Unterschiedliche Arten der Wertschöpfung

Laut Leonie Snijder bietet Neural Credit Rating ihrem Büro eine neue Möglichkeit, verschiedene Arten von Mehrwert für ihre Kunden hervorzuheben. "Ich sollte hinzufügen, dass der Einsatz von künstlicher Intelligenz nicht bedeutet, dass keine Menschen mehr beteiligt sind. Im Gegenteil: Es erfordert eine starke Beteiligung des Kunden. Schließlich ist jeder Kunde anders, und das gilt auch für seine Schuldner. Letztendlich ist es der Kunde, der entscheidet, welche Schwellenwerte gesetzt werden sollen, und darauf aufbauend empfiehlt das System geeignete Maßnahmen. Anscheinend machen wir etwas richtig, denn laut Forschung haben uns unsere Kunden eine Durchschnittsnote von 8,2 Prozent gegeben, und 80 Prozent der Schuldner haben uns eine Erfolgsnote gegeben."

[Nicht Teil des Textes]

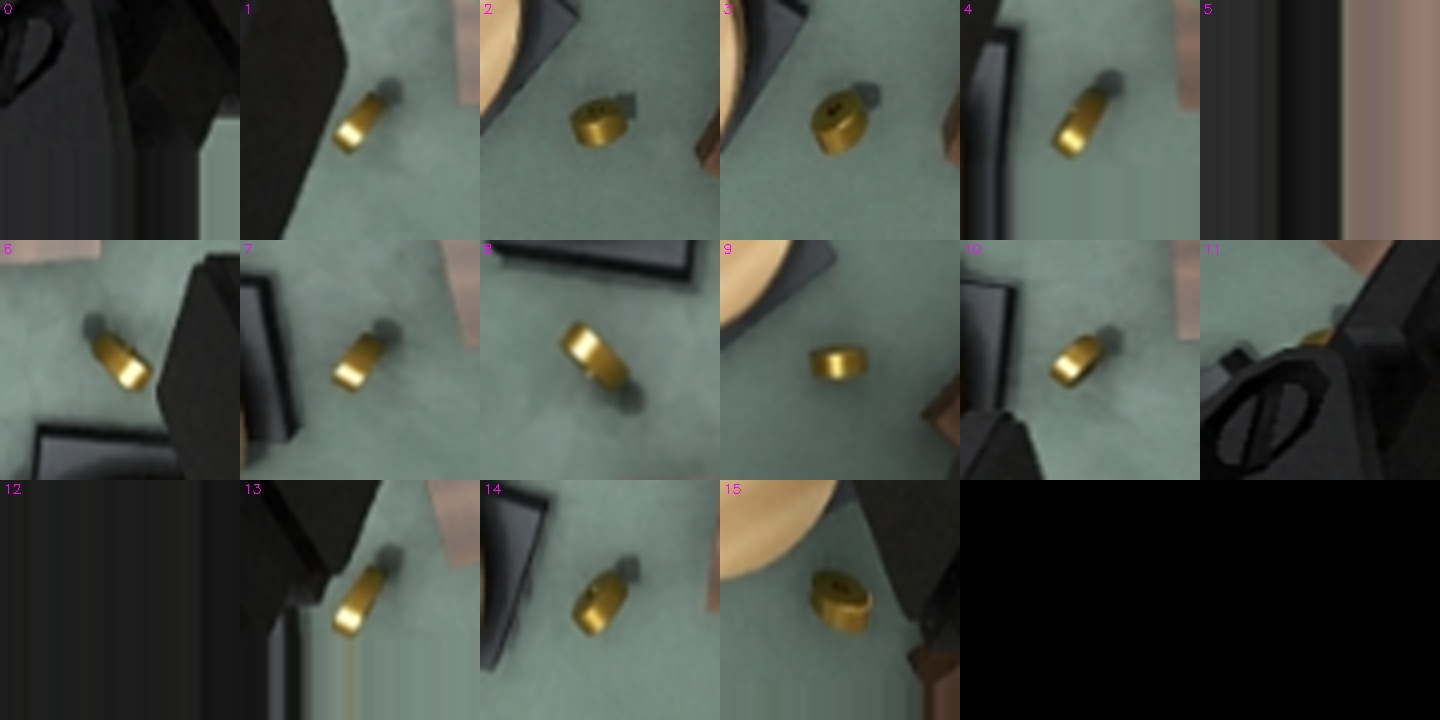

Und das ist noch nicht alles.

Leonie Snijder sieht kein Ende dieser Entwicklungen in nächster Zeit. Tatsächlich glaubt sie, dass das neuronale Netzwerk, das sie in die Vorhut gebracht hat, innerhalb weniger Jahre alltäglich sein wird. "Zweifellos werden wir uns an dieser Stelle auf andere Dinge konzentrieren, um die Transparenz weiter zu erhöhen. Dabei wird sich alles, was wir tun, darauf konzentrieren, diejenigen zu trennen, die nicht zahlen können, von denen, die nicht zahlen wollen. Die letztgenannte Gruppe ist unser Markt. Kurzfristig sehe ich, dass wir weitere wichtige Schritte in der Automatisierung machen - zum Beispiel bei Pfändungsbeschlüssen und Bankrücknahmen. Es sind noch erhebliche Gewinne zu erzielen. Und das muss nicht immer Hightech sein. Zum Beispiel, wenn wir heutzutage unsere zweite E-Mail an einen Schuldner senden, der nicht antwortet, fügen wir eine Videonachricht bei, in der wir erklären, warum es so wichtig ist, dass er oder sie uns kontaktiert. Das funktioniert erstaunlich gut."